As he chiseled, Alvarez was struck by a configuration of sediment layers, which resembled a sandwich in stone. The bottom or older layer consisted of Cretaceous limestone, which was full of tiny fossils. On top was a second slice of limestone, from the Tertiary period, almost devoid of these fossils. Like other samples of rock from that era, it showed that the creatures alive during the late Cretaceous period had, by geological time scales, suddenly disappeared.
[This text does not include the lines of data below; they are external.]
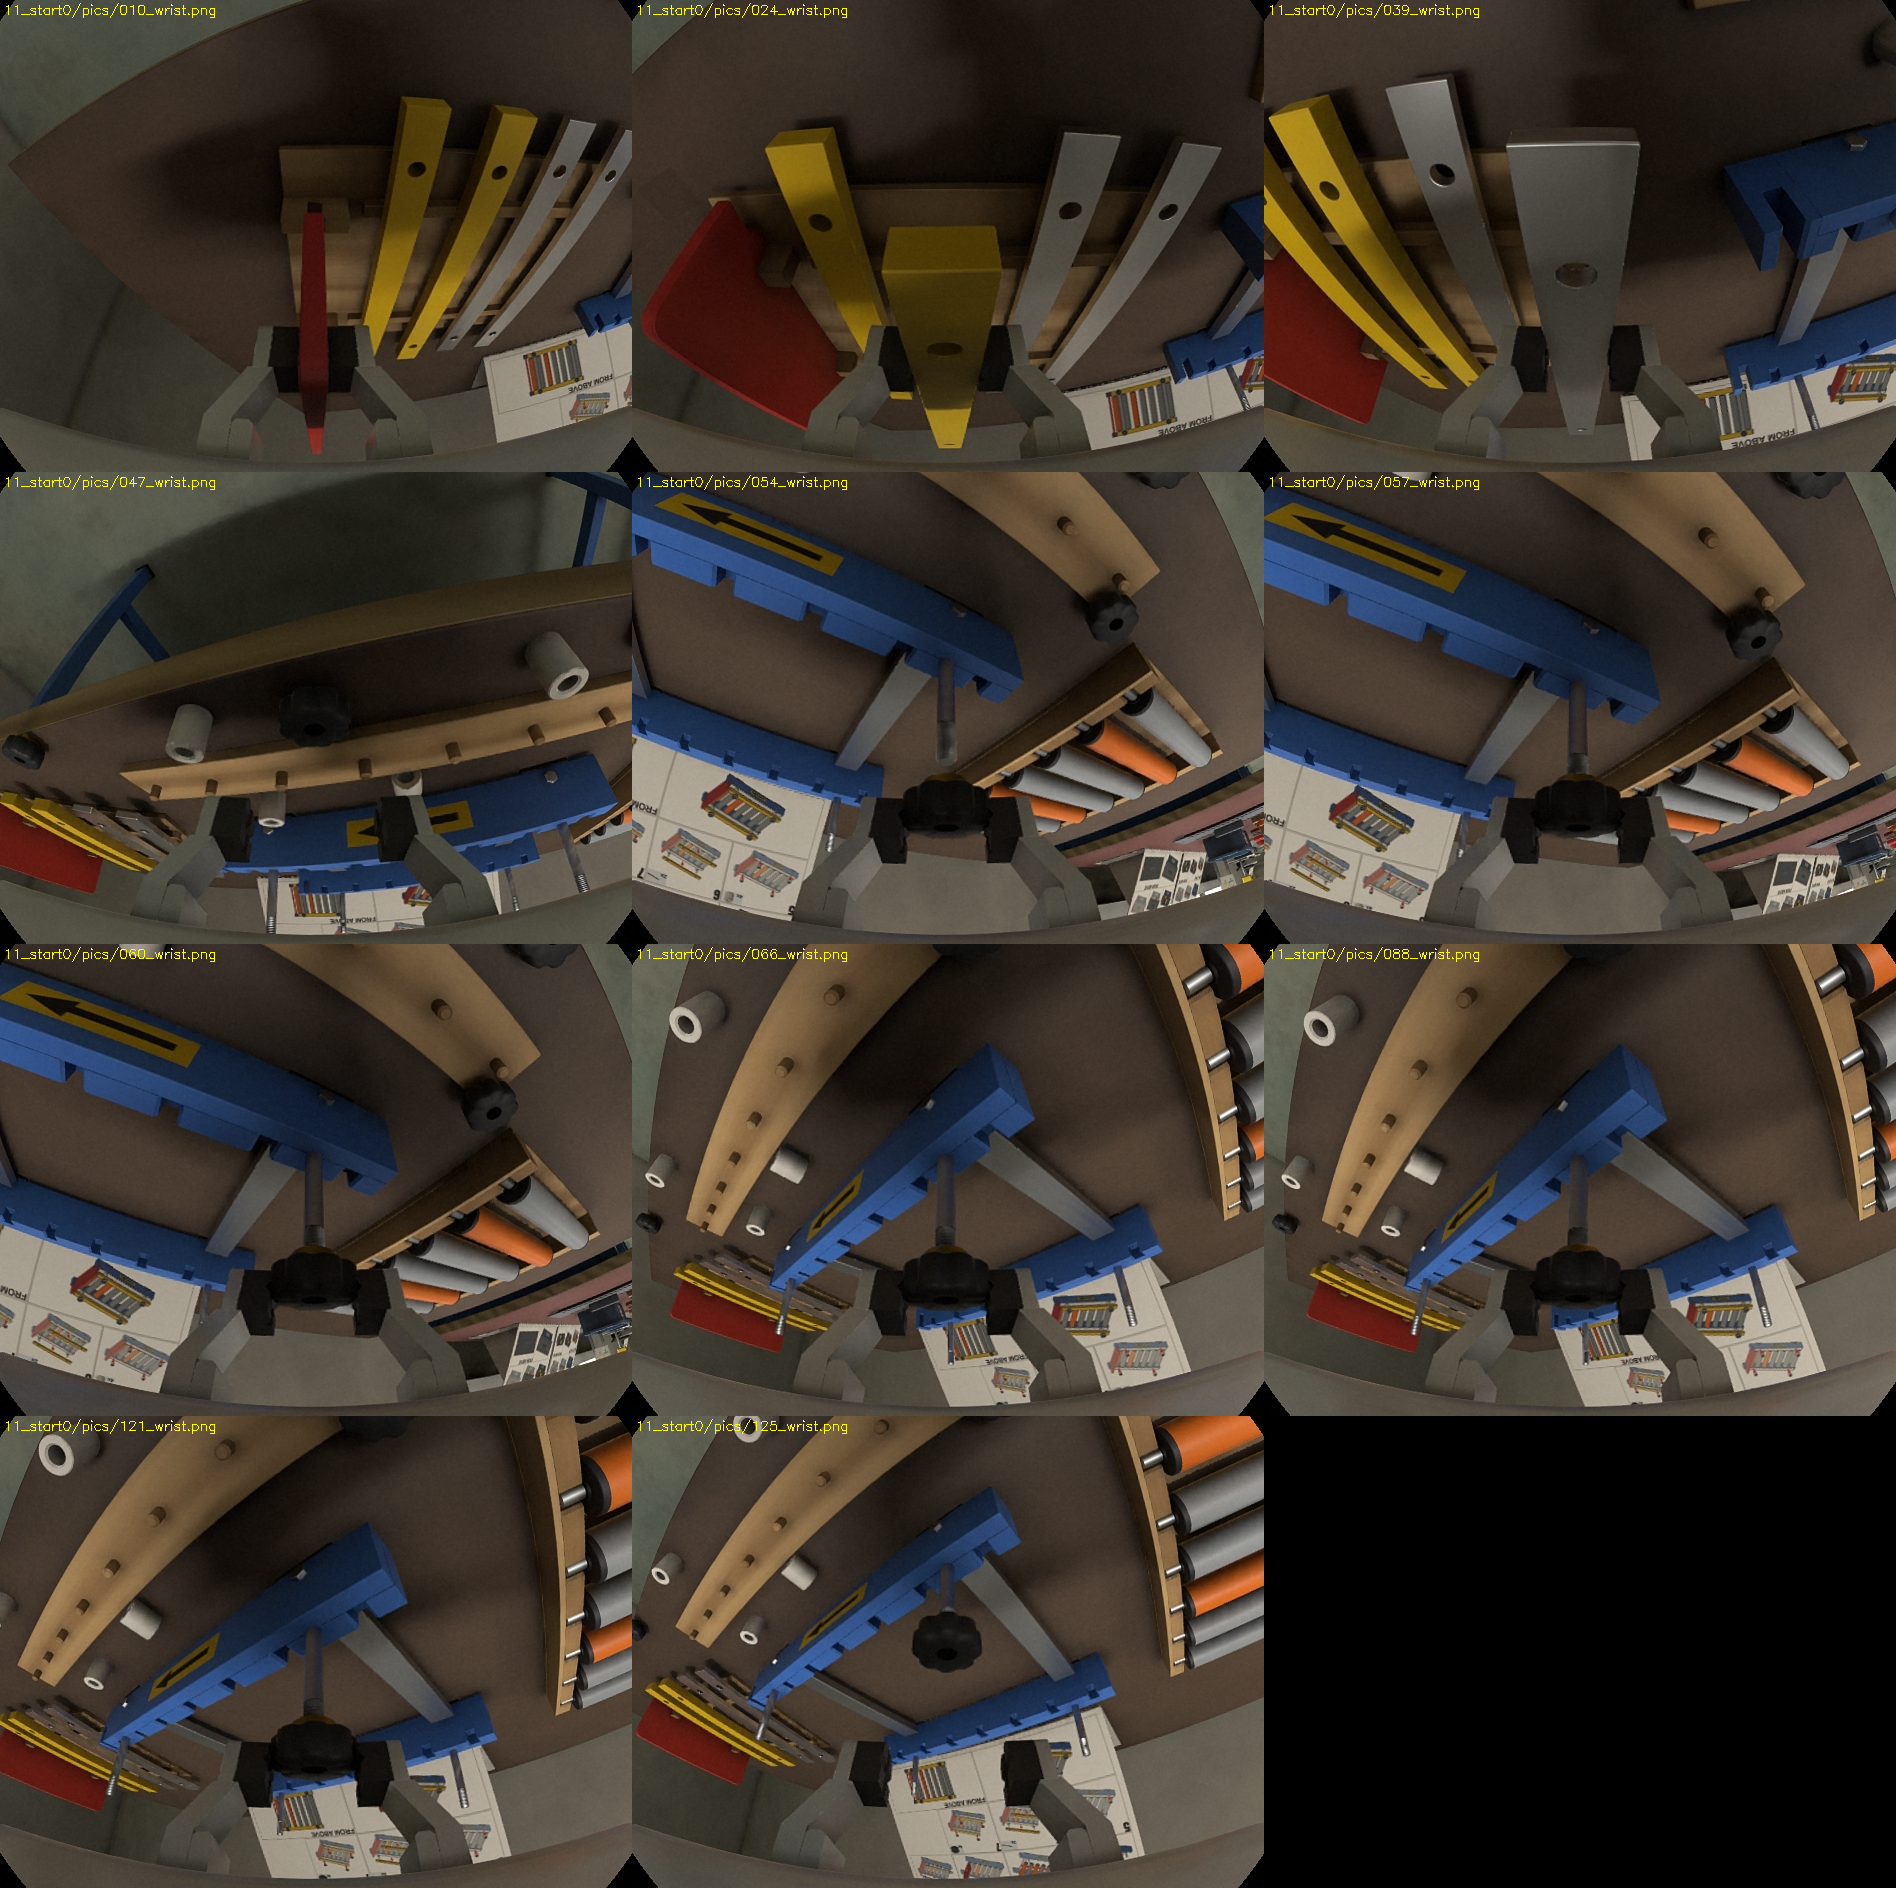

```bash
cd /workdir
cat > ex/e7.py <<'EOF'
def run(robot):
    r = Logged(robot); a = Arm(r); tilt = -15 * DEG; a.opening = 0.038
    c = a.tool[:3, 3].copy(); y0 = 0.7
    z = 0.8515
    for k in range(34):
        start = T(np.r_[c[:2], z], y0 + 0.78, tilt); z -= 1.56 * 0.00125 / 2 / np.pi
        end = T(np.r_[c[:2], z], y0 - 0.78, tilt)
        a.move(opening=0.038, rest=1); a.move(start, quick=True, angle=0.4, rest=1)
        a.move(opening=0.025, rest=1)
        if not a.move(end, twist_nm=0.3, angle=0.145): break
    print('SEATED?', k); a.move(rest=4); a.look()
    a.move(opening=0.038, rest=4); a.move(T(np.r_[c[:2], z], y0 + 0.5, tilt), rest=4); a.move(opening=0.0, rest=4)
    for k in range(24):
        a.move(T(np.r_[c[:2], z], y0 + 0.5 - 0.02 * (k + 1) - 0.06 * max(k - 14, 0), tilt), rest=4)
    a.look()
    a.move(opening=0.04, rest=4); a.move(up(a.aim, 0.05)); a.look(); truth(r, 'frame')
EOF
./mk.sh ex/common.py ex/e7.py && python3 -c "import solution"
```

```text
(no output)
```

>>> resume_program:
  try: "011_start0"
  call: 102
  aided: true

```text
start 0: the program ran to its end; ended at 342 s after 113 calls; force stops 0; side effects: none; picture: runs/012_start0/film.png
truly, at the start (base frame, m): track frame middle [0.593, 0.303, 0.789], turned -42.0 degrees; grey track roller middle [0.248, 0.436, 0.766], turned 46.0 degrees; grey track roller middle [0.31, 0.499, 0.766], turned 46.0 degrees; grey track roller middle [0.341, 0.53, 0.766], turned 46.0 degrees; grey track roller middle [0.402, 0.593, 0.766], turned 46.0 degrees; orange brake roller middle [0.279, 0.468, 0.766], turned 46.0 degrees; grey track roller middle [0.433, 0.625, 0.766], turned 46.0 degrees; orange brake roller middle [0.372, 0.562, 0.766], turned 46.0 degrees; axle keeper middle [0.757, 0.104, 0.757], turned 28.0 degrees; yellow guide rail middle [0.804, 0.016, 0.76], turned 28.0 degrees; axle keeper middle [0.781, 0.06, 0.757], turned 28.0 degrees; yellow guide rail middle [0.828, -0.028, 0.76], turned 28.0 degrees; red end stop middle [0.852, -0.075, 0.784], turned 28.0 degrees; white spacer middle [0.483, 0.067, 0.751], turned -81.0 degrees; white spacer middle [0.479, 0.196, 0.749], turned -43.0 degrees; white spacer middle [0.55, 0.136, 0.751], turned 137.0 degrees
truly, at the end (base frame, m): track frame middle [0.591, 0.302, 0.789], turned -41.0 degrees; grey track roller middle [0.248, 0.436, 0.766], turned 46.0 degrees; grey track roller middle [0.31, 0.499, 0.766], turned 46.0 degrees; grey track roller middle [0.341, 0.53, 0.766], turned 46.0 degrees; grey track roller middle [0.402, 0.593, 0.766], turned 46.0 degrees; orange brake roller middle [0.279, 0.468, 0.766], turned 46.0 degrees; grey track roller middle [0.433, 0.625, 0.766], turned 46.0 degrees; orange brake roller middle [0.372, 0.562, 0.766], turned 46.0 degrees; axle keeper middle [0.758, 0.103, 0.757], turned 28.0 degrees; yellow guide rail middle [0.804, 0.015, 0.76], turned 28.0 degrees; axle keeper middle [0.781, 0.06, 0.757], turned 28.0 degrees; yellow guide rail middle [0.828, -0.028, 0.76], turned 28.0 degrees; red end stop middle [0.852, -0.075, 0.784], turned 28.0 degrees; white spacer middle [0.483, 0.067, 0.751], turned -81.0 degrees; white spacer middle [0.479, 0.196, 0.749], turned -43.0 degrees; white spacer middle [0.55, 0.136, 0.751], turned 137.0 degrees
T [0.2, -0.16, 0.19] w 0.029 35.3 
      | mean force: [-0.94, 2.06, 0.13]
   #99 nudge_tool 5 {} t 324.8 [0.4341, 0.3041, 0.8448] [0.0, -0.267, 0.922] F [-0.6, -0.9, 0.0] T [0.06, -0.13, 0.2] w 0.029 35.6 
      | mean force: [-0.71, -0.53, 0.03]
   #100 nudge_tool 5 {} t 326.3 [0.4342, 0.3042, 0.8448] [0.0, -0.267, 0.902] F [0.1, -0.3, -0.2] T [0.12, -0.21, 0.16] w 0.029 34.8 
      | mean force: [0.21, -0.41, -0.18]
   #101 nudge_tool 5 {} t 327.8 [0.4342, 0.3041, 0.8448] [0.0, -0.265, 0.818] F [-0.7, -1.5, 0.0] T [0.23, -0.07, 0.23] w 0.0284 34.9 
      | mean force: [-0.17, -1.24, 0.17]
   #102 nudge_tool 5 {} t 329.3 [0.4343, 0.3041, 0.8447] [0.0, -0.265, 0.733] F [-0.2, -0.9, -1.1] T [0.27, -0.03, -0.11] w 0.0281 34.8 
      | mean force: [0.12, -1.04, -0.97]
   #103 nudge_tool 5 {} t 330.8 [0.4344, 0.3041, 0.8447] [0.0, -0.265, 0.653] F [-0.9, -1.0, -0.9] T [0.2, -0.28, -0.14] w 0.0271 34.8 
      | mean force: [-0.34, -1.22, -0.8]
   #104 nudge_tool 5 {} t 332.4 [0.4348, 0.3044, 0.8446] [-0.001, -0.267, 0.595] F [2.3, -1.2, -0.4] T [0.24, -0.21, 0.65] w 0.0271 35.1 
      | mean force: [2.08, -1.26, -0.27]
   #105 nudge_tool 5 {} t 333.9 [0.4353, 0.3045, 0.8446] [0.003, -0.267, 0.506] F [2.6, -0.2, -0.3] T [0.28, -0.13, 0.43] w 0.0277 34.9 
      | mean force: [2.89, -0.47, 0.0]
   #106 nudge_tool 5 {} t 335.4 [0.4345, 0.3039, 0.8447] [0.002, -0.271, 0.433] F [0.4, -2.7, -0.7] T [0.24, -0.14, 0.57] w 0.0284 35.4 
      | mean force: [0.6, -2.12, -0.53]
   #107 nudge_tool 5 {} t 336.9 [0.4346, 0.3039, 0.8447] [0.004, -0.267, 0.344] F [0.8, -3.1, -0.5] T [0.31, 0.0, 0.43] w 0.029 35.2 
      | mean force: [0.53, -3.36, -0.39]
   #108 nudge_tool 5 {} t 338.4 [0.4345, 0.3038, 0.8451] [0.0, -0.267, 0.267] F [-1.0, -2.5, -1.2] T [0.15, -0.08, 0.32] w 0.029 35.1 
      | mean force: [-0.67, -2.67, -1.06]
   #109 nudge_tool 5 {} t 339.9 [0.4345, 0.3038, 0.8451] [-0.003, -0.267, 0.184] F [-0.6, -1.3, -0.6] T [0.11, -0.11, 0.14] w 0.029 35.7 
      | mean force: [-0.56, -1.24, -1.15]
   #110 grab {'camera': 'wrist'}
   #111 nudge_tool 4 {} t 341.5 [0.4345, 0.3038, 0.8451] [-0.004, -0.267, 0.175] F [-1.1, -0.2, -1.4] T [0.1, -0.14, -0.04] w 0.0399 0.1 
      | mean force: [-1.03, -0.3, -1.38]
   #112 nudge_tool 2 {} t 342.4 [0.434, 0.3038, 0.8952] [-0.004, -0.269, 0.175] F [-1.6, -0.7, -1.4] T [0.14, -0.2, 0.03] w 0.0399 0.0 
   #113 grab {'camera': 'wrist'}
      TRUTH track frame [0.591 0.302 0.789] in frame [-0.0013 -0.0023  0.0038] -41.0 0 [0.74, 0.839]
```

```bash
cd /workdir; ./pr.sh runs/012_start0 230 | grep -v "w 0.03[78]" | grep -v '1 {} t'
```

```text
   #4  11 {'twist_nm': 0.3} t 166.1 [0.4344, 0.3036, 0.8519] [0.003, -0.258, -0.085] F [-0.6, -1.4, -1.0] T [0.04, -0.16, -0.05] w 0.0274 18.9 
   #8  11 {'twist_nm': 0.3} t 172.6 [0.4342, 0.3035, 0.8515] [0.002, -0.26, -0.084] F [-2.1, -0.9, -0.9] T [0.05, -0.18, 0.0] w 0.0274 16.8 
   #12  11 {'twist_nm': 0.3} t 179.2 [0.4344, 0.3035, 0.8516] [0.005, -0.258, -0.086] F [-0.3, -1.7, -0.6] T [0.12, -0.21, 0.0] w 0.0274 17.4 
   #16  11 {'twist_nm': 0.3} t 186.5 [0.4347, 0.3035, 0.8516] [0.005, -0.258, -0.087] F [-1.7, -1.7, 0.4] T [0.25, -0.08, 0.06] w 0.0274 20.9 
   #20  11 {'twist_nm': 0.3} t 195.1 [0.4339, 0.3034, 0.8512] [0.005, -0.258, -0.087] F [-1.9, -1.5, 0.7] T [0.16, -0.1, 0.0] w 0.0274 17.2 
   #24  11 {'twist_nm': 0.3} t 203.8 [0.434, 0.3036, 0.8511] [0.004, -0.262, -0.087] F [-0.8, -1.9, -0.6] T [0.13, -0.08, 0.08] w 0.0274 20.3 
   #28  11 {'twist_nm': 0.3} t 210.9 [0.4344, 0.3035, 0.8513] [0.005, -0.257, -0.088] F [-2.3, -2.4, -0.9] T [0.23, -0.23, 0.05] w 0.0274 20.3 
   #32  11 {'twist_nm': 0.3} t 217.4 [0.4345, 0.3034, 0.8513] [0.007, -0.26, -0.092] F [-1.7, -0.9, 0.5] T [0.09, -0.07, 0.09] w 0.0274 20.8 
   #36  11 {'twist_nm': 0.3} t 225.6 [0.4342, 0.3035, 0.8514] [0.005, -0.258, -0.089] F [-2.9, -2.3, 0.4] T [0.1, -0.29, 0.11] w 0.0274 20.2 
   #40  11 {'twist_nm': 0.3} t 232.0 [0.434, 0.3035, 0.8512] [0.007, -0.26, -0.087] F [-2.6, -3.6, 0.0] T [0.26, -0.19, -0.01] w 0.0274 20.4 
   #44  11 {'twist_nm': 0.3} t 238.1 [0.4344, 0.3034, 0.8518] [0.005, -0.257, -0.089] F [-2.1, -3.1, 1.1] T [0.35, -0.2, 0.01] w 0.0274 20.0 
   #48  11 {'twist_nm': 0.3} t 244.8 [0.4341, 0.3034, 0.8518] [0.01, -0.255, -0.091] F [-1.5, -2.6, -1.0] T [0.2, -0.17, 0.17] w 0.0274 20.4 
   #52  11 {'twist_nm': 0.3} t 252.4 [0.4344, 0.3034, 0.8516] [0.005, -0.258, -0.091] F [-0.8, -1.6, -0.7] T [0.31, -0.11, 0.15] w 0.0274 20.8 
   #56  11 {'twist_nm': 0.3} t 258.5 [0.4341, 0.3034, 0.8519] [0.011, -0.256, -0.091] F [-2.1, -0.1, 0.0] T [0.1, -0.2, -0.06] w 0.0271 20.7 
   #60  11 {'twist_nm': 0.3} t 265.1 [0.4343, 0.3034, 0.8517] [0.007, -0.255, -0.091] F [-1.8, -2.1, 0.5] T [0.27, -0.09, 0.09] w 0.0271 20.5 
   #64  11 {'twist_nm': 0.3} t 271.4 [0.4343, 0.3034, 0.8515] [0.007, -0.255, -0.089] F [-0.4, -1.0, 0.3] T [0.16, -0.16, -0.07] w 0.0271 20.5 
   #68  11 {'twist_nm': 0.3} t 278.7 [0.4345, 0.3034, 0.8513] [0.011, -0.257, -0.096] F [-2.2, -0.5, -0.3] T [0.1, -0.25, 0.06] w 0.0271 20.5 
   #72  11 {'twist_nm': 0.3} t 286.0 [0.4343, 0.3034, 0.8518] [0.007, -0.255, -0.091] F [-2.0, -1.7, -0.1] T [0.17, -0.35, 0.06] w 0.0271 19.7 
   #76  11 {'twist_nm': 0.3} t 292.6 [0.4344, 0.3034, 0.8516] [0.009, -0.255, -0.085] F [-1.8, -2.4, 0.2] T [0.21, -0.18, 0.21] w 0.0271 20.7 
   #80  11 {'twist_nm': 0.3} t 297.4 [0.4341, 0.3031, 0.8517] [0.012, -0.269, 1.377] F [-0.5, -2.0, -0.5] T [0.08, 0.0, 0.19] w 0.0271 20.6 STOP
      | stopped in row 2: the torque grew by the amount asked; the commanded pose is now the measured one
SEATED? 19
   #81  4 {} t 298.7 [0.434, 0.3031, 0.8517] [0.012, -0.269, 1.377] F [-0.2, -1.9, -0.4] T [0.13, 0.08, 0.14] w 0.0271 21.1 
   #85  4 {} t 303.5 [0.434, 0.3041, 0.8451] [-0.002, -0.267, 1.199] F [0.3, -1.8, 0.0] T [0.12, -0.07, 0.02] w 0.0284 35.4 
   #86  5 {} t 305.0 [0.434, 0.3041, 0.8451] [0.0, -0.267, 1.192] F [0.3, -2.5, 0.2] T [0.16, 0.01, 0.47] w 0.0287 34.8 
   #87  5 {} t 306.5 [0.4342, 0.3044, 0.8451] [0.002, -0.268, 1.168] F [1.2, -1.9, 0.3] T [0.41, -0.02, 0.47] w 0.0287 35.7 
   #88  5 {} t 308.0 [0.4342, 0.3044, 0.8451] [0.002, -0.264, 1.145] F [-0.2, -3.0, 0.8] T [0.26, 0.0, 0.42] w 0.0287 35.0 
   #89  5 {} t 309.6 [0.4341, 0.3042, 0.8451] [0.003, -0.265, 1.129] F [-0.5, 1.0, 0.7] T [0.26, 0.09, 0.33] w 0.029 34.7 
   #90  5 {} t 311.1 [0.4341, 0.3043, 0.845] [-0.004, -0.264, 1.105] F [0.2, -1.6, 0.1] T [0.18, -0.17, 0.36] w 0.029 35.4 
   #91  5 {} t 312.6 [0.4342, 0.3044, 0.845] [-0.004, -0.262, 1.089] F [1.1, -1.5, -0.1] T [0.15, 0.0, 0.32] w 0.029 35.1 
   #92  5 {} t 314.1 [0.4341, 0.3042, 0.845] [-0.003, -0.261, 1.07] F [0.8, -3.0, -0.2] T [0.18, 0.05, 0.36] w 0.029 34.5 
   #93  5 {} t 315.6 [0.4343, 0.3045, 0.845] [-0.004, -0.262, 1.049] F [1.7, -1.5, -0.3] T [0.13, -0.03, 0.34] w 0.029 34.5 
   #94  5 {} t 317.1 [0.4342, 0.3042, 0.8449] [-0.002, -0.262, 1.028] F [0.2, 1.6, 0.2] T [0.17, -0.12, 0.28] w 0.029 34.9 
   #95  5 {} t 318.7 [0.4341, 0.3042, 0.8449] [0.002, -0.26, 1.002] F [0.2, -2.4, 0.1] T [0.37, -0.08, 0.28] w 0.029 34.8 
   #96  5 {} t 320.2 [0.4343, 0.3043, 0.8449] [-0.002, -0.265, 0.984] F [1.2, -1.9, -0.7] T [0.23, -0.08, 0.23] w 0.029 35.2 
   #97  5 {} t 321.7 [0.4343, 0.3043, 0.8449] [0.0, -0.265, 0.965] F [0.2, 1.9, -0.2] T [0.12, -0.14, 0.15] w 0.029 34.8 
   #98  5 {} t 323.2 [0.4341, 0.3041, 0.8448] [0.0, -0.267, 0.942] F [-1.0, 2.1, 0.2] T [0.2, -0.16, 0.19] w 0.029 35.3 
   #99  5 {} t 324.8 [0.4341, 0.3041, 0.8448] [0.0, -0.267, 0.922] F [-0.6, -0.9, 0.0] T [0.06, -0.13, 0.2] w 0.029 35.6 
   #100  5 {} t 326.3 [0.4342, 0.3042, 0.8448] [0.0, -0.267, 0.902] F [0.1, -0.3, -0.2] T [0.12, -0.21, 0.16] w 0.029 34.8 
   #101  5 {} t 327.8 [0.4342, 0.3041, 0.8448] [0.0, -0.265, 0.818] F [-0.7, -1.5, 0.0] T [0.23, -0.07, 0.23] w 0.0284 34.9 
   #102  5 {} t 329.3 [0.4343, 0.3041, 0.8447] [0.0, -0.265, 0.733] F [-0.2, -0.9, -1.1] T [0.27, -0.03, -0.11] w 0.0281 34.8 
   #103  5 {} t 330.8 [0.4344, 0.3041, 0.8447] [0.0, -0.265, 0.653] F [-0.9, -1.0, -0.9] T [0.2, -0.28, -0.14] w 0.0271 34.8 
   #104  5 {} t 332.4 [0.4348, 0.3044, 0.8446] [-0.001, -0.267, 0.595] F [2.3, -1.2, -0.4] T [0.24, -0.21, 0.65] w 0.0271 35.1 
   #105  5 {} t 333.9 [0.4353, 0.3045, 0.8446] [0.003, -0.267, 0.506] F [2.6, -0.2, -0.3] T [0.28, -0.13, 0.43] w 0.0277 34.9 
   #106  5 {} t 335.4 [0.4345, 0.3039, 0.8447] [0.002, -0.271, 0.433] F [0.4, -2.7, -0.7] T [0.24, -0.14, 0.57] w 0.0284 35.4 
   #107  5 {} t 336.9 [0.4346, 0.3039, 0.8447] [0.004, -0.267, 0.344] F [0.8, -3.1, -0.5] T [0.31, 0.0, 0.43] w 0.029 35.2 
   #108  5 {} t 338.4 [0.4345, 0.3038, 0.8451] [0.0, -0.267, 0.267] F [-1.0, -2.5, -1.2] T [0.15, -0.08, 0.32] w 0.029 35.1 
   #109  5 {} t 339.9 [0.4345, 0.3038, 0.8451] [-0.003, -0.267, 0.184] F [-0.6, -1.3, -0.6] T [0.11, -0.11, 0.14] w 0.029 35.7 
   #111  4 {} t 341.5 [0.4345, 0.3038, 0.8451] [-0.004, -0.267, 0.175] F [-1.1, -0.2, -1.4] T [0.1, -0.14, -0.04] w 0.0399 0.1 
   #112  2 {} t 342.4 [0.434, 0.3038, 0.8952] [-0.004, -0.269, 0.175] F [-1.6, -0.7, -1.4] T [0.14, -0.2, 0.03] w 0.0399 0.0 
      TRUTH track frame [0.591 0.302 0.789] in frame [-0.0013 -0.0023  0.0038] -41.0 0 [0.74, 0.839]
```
In between the limestone layers was a dull red layer of clay about half an inch thick, first discovered by an Italian paleontologist around 1960.

Alvarez, his curiosity aroused, shipped samples of the sediment back to the U.S. and showed them to his father Luis, a Nobel-prizewinning physicist also at the University of California, who had the clay analyzed. To everybody's surprise, it turned out to be 30 times as rich in iridium as normal rocks. The Berkeley team knew of only a few places where such high concentrations of the rare element might occur: in the earth's core, perhaps 2,000 miles belowground; in extraterrestrial objects like asteroids (or their fragments, meteors) and comets; or in the cosmic dust drifting to earth from a nearby supernova (exploding star). The core material seemed too deep to come to the surface, and further analysis ruled out a supernova as the source, so father and son concluded that the iridium had been left by a giant asteroid hitting the earth at the end of the Cretaceous period.

The Alvarezes did not stop there. Basing their calculations on the atmospheric consequences of the explosion of Krakatoa, they roughly estimated how much dust the impact of the asteroid would have thrown into the atmosphere, how long sunlight would have been blocked from the earth's surface, and what kinds of life would have been the most gravely affected by the climatic changes. They decided that plants, totally dependent on the sun for photosynthesis, and a variety of marine organisms would have died first, followed by the land animals highest on the food chain, the dinosaurs. Eventually the iridium-enriched debris, circulating around the world in the atmosphere, would have settled like a sprinkling of black snow over much of the globe. (It was the Alvarezes' theory that helped to shape the now familiar concept of nuclear winter.)